What is IR like in the US? And how does it compare with other markets?
This article was produced in association with ELITE Connect. It was originally published on the ELITE Connect platform.
While the principles and purpose remain the same, subtle differences exist between IR in the US and its global counterparts. Often, these differences are the result of regulation, but they can also be down to preferred business culture.
For example, while global IR tends to favor roadshows (averaging 8.6 per year*), the US prefers industry conferences (averaging 7.1 annually compared with 5.7 roadshows). This decision is often in response to Regulation Fair Disclosure (Reg FD), which rules that publicly traded companies must disclose material information to all investors at the same time. As conferences are mostly webcast and publicly available, Reg FD compliance is achieved.
Roadshows, meanwhile, help to highlight the way the US market can be more short-term focused than others. ‘Our senior management feedback is always great from European roadshows,’ says Nils Paellmann, head of IR at T-Mobile US. ‘This is mainly due to European investors having a longer-term strategic focus, which contrasts with the short-term momentum and quarterly focus often seen in the US.’
A US IR snapshot
• Smaller teams: The US falls slightly behind the global average of 2.6 team members, with 2.2
• Greater CFO reporting: 71 percent of IR teams report to the CFO compared with the global average of 64 percent
• Bigger budgets: US budgets average $507,000, compared with the $491,000 globally
• Fewer one-on-one meetings: US meetings average 159, fewer than the 204 global average
• More senior management one-on-ones: Despite fewer meetings, 52 percent of US one-on-ones involve senior management versus 44 percent globally
• Less international travel: The US’ position as the biggest market for equity assets means fewer international trips. Last year’s top five destinations for US IR teams were New York, Boston, Chicago, San Francisco and Los Angeles
Overcoming economic uncertainty is a current challenge, with fears of US recession returning to the fore, as Paellmann comments: ‘Investors are definitely distracted by the potential of another period of recession. We’re seeing a renewed level of investor caution, with many potential investors seeking reassurance on what will happen to business models if recession strikes again.’

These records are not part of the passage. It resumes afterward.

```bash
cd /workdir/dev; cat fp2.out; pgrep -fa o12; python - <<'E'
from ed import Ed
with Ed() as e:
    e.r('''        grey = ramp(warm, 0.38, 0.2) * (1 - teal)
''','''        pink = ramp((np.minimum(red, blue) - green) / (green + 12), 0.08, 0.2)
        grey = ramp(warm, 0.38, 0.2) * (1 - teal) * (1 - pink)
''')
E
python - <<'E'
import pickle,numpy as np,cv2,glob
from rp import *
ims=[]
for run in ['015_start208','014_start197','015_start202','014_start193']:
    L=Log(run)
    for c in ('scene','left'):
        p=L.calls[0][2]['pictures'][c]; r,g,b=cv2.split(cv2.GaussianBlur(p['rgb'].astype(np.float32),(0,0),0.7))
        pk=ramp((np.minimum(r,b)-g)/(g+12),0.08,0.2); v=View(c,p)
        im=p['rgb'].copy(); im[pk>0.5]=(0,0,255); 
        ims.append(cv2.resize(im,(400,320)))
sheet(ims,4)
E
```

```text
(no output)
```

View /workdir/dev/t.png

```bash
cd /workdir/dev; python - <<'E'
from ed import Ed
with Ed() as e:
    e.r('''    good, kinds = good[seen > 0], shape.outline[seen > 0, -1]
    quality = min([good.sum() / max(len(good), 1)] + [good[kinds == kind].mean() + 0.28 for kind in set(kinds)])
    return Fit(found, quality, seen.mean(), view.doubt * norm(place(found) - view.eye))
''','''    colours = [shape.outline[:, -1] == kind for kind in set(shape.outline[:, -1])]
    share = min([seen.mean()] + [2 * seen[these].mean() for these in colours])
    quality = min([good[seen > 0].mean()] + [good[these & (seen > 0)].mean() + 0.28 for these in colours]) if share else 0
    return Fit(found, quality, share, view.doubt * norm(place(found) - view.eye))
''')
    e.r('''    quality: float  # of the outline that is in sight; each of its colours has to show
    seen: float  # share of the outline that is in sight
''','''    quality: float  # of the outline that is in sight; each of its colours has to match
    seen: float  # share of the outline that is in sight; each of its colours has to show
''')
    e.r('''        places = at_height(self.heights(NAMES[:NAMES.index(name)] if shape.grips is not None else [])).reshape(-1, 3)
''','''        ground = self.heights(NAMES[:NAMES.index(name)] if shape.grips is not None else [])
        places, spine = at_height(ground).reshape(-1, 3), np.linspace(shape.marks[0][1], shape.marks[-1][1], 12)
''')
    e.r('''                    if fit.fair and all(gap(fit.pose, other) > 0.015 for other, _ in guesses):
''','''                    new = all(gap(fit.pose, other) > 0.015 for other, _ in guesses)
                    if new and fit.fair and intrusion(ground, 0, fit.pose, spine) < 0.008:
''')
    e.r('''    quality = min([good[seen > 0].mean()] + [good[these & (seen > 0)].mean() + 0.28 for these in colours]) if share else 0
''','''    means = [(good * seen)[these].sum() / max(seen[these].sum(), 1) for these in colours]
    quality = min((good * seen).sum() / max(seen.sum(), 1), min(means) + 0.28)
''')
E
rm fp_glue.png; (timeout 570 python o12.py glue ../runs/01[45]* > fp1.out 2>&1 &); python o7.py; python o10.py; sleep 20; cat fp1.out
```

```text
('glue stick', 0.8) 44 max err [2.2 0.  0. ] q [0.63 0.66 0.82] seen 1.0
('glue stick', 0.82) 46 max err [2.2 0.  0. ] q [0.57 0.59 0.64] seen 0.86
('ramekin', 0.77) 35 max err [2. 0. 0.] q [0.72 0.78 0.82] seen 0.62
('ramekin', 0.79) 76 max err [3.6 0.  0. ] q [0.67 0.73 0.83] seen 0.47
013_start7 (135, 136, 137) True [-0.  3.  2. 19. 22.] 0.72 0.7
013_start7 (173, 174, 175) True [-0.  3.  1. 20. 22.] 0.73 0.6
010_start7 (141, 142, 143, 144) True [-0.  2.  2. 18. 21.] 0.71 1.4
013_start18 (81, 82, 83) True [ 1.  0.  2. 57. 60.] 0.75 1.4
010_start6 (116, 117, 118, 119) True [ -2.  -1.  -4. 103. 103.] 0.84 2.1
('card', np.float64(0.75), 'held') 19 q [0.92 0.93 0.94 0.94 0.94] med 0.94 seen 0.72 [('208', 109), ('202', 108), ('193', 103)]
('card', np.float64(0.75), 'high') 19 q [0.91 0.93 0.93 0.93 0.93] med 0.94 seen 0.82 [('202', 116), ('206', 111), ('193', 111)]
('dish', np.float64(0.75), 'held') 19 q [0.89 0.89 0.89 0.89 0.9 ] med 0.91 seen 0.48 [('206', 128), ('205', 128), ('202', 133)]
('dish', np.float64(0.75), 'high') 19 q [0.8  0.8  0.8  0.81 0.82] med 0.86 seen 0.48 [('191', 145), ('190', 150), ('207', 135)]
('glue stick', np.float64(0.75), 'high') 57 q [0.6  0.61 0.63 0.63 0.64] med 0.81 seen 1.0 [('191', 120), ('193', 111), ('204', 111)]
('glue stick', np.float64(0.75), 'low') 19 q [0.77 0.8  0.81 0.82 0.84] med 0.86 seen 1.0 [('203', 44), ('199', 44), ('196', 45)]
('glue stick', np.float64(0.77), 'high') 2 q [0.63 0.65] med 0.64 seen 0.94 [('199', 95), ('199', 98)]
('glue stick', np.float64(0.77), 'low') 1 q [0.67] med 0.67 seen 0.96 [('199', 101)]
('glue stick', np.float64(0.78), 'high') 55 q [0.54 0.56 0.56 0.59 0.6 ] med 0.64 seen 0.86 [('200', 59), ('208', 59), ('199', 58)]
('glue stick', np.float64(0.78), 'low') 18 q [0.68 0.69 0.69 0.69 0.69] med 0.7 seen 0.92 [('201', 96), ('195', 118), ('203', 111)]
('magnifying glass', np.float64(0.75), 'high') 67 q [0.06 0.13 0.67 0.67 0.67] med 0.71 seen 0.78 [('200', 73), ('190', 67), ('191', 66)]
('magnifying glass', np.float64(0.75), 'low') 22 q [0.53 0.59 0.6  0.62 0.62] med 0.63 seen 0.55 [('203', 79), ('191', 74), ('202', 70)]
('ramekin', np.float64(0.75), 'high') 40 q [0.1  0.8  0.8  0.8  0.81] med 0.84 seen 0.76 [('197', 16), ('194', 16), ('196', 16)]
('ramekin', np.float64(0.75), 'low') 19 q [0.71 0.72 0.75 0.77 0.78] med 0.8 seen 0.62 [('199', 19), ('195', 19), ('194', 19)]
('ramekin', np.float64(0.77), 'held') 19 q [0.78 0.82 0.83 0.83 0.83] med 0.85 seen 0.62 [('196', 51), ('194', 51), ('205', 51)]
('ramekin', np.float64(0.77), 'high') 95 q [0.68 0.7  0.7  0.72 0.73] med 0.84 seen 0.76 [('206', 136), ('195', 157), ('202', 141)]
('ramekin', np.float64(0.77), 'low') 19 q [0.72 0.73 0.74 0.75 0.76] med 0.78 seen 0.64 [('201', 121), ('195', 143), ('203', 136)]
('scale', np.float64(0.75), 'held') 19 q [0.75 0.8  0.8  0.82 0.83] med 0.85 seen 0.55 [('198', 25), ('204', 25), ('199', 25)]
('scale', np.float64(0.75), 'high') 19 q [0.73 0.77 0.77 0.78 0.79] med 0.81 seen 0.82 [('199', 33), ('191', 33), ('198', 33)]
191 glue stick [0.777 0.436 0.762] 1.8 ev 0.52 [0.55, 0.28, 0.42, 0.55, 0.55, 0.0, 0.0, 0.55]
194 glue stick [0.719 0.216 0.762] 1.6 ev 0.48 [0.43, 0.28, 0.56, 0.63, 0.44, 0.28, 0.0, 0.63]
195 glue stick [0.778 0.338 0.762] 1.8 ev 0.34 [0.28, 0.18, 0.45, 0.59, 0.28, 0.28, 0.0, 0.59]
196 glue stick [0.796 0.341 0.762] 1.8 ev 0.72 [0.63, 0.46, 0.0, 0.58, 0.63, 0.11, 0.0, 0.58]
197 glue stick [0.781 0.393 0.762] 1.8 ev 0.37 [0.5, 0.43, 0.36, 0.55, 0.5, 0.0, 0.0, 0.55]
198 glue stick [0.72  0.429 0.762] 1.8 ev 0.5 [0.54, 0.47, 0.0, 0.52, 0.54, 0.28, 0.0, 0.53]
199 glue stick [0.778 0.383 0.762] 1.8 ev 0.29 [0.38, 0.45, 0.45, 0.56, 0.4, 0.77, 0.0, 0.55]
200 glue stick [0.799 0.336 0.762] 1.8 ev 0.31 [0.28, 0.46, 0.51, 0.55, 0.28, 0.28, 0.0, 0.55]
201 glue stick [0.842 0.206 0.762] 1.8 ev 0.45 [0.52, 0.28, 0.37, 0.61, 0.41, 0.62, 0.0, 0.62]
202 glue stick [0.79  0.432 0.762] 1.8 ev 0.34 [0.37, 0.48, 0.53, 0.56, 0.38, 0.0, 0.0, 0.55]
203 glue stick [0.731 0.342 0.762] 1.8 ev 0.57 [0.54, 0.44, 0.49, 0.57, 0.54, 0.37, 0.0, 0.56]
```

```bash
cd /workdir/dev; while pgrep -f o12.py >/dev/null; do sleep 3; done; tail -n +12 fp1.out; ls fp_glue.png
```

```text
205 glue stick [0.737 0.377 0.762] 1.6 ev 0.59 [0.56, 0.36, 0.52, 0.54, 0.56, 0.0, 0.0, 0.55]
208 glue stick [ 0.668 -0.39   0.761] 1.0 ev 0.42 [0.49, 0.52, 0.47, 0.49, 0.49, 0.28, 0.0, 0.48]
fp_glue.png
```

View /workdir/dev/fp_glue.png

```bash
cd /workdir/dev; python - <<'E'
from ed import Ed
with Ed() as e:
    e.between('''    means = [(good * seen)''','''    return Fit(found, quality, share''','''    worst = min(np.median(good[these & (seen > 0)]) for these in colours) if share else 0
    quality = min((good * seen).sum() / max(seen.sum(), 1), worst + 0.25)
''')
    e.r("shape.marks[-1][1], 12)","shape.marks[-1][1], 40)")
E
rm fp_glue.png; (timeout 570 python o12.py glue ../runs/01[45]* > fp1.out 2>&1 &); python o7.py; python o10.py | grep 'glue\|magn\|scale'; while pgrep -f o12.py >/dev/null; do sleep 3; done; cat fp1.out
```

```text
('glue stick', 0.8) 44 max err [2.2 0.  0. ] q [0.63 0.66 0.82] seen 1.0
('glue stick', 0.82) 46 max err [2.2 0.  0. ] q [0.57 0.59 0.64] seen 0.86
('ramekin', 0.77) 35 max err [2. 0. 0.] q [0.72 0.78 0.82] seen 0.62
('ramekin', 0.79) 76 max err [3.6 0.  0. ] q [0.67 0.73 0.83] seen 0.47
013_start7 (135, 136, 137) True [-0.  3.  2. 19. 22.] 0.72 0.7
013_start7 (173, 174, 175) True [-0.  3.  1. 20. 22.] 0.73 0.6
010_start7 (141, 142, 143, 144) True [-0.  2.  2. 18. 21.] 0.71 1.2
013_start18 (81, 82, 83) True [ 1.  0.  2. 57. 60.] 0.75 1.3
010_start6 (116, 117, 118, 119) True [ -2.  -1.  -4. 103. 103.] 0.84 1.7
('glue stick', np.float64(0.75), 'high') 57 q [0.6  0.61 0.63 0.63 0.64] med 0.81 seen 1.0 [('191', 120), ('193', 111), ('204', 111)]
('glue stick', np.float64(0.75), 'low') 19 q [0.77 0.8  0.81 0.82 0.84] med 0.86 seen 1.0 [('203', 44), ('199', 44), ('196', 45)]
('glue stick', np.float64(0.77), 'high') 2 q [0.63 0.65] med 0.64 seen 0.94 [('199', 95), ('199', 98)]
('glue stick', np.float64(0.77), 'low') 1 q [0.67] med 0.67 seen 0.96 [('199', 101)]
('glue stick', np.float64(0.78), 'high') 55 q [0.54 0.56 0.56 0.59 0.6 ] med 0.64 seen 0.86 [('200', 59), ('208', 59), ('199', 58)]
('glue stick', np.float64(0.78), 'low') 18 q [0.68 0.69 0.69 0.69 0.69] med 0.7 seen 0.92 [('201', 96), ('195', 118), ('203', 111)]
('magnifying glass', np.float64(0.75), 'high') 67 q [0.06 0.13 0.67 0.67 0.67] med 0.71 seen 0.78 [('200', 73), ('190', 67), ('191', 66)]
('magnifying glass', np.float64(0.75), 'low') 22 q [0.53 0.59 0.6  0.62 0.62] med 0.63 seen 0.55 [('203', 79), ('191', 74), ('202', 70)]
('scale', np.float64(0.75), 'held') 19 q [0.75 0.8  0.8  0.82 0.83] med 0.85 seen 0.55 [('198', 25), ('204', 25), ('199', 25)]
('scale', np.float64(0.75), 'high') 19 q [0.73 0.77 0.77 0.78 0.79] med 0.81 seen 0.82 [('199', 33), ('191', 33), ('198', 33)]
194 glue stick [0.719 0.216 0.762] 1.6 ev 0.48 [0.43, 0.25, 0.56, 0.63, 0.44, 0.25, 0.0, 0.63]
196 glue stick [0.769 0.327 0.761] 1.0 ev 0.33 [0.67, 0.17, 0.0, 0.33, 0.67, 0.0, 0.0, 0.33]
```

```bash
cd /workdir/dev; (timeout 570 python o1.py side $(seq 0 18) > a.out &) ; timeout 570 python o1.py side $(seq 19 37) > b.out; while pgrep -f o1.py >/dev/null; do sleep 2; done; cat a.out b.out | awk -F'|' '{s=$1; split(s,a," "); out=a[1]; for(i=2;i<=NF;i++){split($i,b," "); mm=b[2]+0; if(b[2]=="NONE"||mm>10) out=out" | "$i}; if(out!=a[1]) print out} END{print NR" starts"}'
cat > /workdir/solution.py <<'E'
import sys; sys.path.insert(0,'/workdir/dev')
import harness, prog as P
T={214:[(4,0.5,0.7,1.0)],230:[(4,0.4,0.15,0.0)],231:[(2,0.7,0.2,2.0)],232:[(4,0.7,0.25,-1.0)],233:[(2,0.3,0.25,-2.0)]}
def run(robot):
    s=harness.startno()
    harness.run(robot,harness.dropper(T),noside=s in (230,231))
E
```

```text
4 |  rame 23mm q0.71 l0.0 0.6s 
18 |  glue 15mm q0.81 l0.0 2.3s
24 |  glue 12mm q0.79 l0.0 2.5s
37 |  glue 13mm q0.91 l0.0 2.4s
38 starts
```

Another concern – particularly with proxy season close at hand – is the influence of proxy advisers. ‘The fact that Glass Lewis and ISS, the two US-based advisory firms, have a large roster of clients means they can have an extraordinary influence on the outcome of director appointments and other proxy voting matters,’ comments Ruth Cotter, senior vice president of HR, corporate communications & IR at AMD.
‘This is especially concerning for smaller public companies that, in many cases, don’t have access to the advisory firms to the extent larger companies may, meaning there really isn’t a level playing field.’
And the solution? ‘The SEC introduced some guidelines last year, but it needs to do more,’ Cotter concludes. ‘We need more robust regulation to create equal information access during proxy season that will benefit shareholders and companies alike.’